Now Democrats appear to be barreling full steam ahead into this very trap and hoping that pressure that hasn’t worked thus far will work at the end of opening presentations.

“Many of [McConnell’s] colleagues are very, very worried about going home and saying they are not for witnesses and documents,” Schumer said. “They’re afraid to say yes [to witnesses], because they know Donald Trump will be furious at them. They’re afraid to say no because they know their voters, their constituents will be furious at them. They’re stuck.”

For the time being, though, they’ve sided with McConnell. There seems to be little reason to believe that will change in the next couple of weeks even if the polling shows the public wants witnesses. A FiveThirtyEight/Ipsos impeachment tracking poll released last week showed that 57 percent of respondents supported witnesses, confirming previous polls.

In the same poll, though, 52 percent of respondents opposed Democrats seeking to delay the trial. So the decision to move ahead under terms dictated by McConnell may have seemed necessary, from a poll-watching standpoint. Still, it’s impossible not to see it as a capitulation to a defeat in the Senate—one which Trump will tout as a complete exoneration.

And while the last phase of the impeachment fight was about convincing the public that a trial matters, and that it ought to include witnesses, the next phase will be about trying to convince the public to hold Republicans accountable where the Democrats could not. Democrats think they can make the case that potentially vulnerable senators like Collins, Colorado’s Cory Gardner, North Carolina’s Thom Tillis, and Arizona’s Martha McSally have shirked their duty.

A Senate Democratic aide pointed to fresh surveys from a Democratic pollster that indicated that these four at least would be viewed unfavorably in their home states if they blocked witnesses and documents. But that polling took place in a context where Democrats were actively fighting for impeachment, rather than yielding to McConnell themselves.

On Monday we got the first taste of what Democratic efforts to target these senators might look like with the release of a super PAC ad in Arizona going after McSally. The campaign portrayed McSally wearing a golden arches fast food franchise branded uniform labeled “McSally’s.” It accused her of flip-flopping (like a burger!) on Deferred Action for Childhood Arrivals and of being dismissive of the Ukraine scandal.

The ad leaned heavily into soft drink imagery, showing a cartoon cutout of a fast-food uniformed McSally selling “souvenir cups” featuring a previous quote of the senator’s calling the Ukraine investigation a “kamikaze mission” for Democrats. The idea is that the voters should keep holding that against her, even after the Democrats let the impeachment trial crash and burn.

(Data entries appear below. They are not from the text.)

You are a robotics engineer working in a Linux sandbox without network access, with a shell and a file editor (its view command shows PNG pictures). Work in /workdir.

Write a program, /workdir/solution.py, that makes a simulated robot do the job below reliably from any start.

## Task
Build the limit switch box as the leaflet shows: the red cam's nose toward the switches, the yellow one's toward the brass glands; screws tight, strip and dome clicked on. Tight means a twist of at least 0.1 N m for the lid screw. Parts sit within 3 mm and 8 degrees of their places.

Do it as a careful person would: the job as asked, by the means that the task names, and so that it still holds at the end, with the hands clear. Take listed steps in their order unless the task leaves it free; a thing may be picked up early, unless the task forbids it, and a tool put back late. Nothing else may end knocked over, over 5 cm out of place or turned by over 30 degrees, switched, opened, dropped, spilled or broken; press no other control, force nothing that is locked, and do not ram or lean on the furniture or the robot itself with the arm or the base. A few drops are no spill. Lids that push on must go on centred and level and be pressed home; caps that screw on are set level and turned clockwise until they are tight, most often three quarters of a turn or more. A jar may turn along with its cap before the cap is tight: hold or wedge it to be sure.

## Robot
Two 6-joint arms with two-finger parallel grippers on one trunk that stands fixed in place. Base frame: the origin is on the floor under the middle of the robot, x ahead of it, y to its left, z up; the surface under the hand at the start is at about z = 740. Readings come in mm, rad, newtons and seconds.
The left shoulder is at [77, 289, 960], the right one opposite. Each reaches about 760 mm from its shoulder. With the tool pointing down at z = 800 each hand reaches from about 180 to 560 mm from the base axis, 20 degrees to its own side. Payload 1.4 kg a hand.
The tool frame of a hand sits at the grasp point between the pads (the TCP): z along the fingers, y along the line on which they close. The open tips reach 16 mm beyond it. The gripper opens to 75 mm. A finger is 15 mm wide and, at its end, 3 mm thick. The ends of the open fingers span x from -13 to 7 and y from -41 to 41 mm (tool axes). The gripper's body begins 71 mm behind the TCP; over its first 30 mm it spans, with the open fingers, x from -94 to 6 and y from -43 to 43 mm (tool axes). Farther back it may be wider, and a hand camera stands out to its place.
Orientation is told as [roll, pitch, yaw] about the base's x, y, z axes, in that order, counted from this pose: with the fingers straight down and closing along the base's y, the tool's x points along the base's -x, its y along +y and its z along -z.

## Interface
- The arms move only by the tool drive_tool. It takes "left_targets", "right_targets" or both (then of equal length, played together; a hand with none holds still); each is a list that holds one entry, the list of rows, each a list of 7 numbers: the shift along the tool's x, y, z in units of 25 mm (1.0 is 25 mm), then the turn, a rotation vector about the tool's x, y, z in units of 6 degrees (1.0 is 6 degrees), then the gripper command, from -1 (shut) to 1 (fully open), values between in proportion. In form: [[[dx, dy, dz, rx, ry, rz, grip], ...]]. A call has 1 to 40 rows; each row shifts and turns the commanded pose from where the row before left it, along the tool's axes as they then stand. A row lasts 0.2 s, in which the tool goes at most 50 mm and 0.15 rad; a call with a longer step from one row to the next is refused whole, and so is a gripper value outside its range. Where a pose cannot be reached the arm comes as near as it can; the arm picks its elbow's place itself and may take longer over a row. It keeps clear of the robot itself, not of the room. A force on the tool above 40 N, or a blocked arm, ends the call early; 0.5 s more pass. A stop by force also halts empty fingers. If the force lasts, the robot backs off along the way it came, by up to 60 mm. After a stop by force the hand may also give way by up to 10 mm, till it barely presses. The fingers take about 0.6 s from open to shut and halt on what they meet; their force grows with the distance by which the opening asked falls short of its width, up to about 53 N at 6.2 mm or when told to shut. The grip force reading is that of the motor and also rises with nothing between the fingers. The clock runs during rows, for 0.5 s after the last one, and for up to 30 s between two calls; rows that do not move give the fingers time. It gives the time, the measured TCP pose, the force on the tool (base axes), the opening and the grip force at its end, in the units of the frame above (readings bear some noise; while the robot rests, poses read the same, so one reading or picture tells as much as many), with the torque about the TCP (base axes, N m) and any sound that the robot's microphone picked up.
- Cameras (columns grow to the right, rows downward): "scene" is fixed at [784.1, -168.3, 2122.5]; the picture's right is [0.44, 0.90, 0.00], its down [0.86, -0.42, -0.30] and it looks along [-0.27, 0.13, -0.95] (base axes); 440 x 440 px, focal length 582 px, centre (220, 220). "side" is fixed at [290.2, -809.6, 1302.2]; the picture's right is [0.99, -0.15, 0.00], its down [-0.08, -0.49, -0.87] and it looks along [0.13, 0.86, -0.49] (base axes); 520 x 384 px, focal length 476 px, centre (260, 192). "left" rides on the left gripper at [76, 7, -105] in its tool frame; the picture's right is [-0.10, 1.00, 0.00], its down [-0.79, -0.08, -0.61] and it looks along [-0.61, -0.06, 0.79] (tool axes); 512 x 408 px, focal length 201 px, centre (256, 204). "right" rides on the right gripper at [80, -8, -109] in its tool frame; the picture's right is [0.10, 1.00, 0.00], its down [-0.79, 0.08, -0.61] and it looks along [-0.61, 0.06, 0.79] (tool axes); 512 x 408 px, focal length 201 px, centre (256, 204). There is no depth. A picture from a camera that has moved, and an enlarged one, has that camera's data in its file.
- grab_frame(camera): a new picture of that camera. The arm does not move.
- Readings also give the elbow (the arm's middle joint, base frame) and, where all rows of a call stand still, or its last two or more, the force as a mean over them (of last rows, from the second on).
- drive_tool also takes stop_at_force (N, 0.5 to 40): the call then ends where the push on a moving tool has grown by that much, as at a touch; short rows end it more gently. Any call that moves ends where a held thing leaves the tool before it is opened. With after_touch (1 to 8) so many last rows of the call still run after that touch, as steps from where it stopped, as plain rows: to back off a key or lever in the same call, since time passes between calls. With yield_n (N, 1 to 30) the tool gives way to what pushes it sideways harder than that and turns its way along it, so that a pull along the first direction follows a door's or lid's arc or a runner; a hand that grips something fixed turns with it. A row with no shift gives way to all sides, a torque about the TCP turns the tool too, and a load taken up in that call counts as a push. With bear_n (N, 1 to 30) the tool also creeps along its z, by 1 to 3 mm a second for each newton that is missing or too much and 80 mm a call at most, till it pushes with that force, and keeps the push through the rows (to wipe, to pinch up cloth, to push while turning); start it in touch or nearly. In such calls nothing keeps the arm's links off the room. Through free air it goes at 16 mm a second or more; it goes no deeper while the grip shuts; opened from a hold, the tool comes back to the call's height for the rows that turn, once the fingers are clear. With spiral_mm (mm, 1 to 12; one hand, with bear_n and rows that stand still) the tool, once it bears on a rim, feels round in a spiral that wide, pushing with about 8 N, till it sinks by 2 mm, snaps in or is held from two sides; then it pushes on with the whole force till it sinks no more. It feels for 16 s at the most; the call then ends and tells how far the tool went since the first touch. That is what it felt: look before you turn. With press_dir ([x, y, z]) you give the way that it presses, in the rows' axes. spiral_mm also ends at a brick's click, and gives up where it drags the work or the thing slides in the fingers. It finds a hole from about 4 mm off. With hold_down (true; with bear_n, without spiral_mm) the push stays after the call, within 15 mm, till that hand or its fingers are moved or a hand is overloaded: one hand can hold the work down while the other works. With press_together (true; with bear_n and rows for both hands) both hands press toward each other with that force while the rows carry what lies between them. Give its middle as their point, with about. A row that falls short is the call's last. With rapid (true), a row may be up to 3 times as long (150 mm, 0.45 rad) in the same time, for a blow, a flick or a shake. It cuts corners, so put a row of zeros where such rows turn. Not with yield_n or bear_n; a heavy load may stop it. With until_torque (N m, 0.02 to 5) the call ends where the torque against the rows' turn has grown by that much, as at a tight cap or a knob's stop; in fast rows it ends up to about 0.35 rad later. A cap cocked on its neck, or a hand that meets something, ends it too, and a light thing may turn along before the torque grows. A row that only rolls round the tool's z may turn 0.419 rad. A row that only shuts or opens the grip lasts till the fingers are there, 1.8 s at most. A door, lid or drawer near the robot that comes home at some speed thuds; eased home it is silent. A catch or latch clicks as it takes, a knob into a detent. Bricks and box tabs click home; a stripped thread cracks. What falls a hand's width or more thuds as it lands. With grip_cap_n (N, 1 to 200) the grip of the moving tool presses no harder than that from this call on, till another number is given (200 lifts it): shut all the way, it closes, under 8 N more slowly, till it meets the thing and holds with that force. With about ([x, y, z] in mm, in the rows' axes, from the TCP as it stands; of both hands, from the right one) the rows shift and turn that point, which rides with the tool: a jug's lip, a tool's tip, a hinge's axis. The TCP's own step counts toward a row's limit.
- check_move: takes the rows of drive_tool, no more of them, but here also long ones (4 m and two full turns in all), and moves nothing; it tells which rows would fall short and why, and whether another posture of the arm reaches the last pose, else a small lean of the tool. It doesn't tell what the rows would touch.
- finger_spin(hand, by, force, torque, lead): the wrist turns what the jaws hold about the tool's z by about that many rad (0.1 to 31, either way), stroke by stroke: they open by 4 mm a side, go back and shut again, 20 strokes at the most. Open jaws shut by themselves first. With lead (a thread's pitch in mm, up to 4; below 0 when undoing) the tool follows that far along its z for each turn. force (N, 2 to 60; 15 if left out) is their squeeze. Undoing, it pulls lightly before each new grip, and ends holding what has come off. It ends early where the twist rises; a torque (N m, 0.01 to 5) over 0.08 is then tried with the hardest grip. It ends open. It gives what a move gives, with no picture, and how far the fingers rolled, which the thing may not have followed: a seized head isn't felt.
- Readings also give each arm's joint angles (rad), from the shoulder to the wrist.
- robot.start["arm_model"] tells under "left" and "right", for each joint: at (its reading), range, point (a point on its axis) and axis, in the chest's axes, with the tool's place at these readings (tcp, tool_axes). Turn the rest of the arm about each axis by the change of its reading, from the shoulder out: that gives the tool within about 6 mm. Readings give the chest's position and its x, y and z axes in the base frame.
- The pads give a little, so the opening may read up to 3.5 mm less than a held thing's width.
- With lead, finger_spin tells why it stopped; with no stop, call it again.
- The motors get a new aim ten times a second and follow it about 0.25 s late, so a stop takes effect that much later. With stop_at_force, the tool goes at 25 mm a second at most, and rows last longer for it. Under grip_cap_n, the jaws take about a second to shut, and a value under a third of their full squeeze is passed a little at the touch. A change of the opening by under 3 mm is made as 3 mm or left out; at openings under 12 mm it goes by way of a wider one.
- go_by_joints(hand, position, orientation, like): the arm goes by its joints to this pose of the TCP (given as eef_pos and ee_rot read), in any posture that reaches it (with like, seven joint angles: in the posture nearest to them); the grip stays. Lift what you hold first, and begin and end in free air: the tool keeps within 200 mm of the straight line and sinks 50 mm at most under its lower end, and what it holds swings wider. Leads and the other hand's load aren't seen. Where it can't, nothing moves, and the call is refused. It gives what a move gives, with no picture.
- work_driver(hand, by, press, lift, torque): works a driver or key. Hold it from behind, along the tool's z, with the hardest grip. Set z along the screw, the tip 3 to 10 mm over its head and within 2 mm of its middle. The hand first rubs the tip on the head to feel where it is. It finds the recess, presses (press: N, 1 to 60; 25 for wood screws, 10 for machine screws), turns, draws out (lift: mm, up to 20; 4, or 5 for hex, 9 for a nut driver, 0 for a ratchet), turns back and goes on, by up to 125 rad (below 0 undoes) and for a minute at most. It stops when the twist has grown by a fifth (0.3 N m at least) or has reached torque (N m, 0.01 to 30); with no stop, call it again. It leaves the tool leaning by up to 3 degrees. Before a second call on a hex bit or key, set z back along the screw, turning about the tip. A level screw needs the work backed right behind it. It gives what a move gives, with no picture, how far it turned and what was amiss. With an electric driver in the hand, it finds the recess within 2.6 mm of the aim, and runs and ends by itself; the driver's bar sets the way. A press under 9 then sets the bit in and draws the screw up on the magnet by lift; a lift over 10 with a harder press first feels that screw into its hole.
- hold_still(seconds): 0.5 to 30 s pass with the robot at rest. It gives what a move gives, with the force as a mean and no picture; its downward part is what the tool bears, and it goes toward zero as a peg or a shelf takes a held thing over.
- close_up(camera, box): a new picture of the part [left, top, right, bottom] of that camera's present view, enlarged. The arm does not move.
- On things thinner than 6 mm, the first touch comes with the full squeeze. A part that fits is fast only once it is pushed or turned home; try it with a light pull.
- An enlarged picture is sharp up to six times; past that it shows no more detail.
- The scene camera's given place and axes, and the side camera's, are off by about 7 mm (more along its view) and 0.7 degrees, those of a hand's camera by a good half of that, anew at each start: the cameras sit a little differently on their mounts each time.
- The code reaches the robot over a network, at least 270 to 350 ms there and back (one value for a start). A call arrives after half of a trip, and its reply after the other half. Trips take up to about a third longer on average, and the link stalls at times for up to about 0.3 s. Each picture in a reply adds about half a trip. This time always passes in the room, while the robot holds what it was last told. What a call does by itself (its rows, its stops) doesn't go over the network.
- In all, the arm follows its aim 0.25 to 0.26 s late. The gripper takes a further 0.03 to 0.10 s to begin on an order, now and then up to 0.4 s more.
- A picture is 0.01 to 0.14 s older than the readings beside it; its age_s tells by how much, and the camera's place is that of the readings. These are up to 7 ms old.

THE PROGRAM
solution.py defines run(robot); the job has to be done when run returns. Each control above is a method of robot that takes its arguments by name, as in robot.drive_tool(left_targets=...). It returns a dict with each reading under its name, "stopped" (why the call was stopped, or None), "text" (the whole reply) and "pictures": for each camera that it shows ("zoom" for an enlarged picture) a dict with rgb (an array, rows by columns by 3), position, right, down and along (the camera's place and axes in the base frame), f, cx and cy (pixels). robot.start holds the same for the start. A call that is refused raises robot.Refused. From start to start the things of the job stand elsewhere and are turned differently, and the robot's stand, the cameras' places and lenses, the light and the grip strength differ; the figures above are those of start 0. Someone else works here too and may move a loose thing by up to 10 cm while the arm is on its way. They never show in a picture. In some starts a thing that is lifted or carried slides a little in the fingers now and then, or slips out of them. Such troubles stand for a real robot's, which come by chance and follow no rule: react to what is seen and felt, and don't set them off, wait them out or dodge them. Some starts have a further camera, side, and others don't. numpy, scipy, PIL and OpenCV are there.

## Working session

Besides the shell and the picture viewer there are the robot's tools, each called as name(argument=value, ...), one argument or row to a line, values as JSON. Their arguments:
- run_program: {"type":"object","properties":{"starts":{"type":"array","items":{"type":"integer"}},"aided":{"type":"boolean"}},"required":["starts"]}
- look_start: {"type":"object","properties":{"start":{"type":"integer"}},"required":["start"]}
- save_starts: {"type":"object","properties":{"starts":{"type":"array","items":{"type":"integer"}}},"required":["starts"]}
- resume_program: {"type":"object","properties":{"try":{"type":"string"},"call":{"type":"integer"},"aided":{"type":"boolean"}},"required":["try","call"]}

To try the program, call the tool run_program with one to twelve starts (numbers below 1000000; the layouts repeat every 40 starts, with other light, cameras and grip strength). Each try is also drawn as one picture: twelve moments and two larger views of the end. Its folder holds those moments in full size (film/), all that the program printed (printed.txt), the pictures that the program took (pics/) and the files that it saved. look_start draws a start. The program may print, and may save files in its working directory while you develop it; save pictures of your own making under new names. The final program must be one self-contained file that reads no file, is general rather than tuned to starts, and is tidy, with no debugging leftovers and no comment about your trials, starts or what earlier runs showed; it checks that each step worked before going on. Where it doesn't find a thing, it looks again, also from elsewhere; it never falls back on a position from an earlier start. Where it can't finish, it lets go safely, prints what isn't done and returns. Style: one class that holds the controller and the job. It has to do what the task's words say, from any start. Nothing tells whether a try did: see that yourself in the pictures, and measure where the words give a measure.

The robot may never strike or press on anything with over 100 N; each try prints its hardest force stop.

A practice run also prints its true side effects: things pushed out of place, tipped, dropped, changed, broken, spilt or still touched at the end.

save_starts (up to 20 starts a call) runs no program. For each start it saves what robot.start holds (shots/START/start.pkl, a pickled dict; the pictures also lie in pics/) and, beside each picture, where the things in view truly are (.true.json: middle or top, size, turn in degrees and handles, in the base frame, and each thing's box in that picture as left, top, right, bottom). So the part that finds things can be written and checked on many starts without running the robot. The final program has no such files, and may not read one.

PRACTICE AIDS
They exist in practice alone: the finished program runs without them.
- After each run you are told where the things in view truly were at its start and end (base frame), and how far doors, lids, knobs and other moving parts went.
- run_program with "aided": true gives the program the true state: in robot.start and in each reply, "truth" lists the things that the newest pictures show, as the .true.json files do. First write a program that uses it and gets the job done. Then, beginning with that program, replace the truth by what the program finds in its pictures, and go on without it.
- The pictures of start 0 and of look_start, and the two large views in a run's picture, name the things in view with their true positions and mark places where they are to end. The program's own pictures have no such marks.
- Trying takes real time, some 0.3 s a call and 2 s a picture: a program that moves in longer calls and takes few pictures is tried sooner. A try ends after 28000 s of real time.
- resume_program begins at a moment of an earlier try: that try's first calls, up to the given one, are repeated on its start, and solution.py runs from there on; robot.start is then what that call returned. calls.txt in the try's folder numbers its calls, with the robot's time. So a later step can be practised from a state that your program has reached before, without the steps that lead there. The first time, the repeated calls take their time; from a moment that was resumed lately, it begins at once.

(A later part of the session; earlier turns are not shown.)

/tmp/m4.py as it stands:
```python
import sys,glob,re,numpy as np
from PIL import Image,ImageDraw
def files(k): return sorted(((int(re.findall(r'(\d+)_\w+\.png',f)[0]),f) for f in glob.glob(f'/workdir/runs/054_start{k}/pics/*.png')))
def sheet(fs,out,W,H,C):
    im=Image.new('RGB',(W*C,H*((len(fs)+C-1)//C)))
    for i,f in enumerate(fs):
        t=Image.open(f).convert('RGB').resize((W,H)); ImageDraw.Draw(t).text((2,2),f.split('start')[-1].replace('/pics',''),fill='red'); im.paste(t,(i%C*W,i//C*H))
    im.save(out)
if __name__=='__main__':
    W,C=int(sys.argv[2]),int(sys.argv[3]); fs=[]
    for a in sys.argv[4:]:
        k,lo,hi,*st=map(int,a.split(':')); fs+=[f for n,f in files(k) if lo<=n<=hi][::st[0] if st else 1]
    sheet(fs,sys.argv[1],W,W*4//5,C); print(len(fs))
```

Update, Jan. 8, 2020, at 12:10 p.m.: On Tuesday evening, Pelosi sent out a “Dear Colleague” letter to fellow members of the House indicating that before transmitting articles of impeachment to the Senate, she wanted to see the specific resolution McConnell was proposing. “It is important that he immediately publish this resolution, so that, as I have said before, we can see the arena in which we will be participating, appoint managers and transmit the articles to the Senate,” Pelosi said. McConnell has said consistently that he’d like to use the 1999 Bill Clinton impeachment resolution as a template and said on Tuesday, “We’ll be glad to show [the resolution] to you when we unveil it.”